Einige Abgeordnete wollen die Kandidatur von der Leyens an ein neu ausgehandeltes politisches Programm knüpfen, wie es bei Koalitionspakten in Deutschland der Fall ist. Das wäre ein großer Fehler. Zum einen liegt das eigentliche Recht, den Kommissionspräsidenten zu nominieren, beim Europäischen Rat und nicht beim Parlament. Darüber hinaus ist das Konzept einer EU-Regierung bestenfalls nebulös, da die Exekutivgewalt zwischen der Kommission und dem Europäischen Rat unruhig aufgeteilt ist. Die Aushandlung einer falschen politischen Vereinbarung zwischen verfeindeten Gruppen würde Zeit (bis September) in Anspruch nehmen, die sich die EU kaum leisten kann.

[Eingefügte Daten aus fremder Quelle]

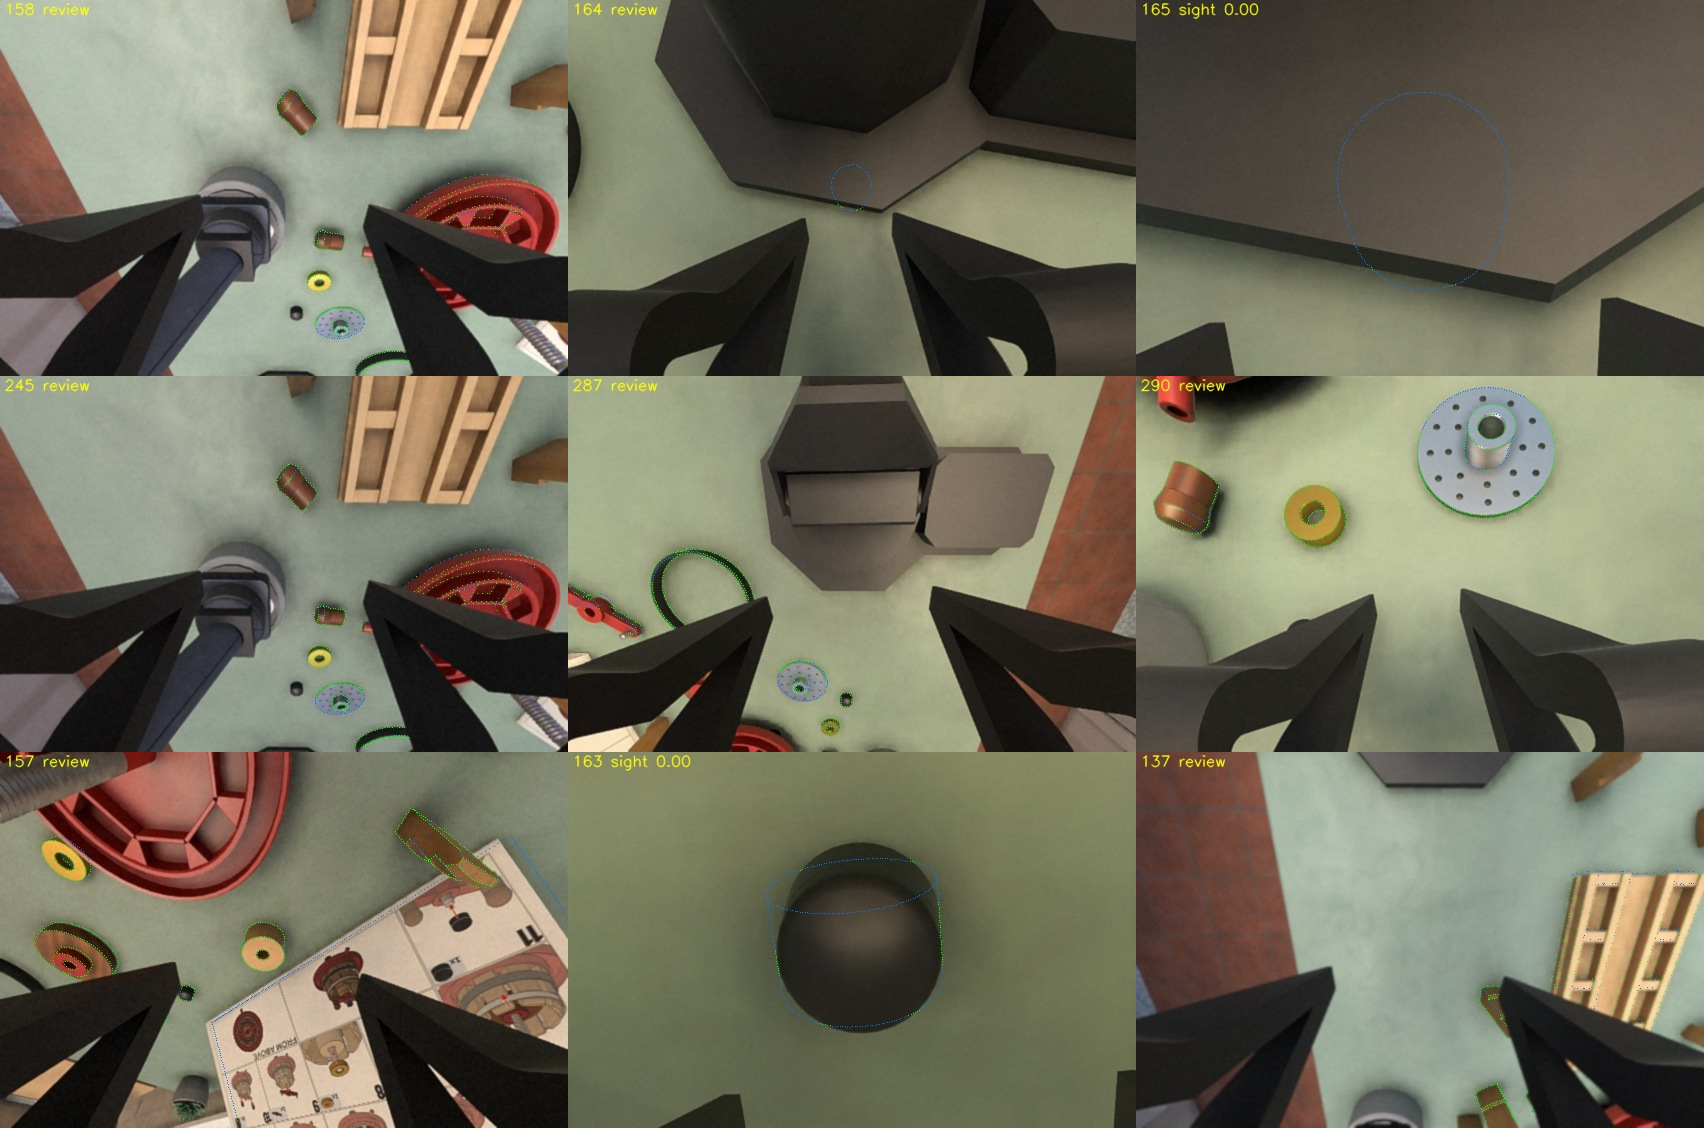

Auf jeden Fall zeigt die Erfahrung, dass die Bemühungen des Parlaments zur Festlegung der Agenda tendenziell nur von kurzer Dauer sind. In einer Zeit, in der die Arbeitsbelastung der Union hauptsächlich von externen Ereignissen bestimmt wird, nicht zuletzt von der Ukraine, täte dem Parlament ein gewisses Maß an Pragmatismus gut. Während sich die Mehrheiten im Parlament je nach Gesetzgebungs- oder Haushaltsangelegenheit ändern, ist das Repräsentantenhaus in Verfassungsfragen nach wie vor stark zwischen Föderalisten und Nationalisten gespalten.

Der Blick von oben

Der Europäische Rat wird seinerseits am 17. Juni ein informelles Treffen mit seinem scheidenden Präsidenten Charles Michel abhalten, nachdem er mit Metsola gesprochen hat, um der in Artikel 17 Absatz 7 des Vertrags über die Europäische Union festgelegten Choreografie zuzustimmen. Darin ist festgelegt, dass „der Europäische Rat dem Europäischen Parlament unter Berücksichtigung der Wahlen zum Europäischen Parlament und nach Durchführung der entsprechenden Konsultationen mit qualifizierter Mehrheit einen Kandidaten für das Amt des Präsidenten der Kommission vorschlägt“. Solche sensiblen Machtdynamiken verdienen eine praktische Umsetzung. Michel sollte am besten zu Fuß und mit Fernsehkameras im Schlepptau vor dem Parlament erscheinen, um sich am 20. Juni mit der CoP zu treffen.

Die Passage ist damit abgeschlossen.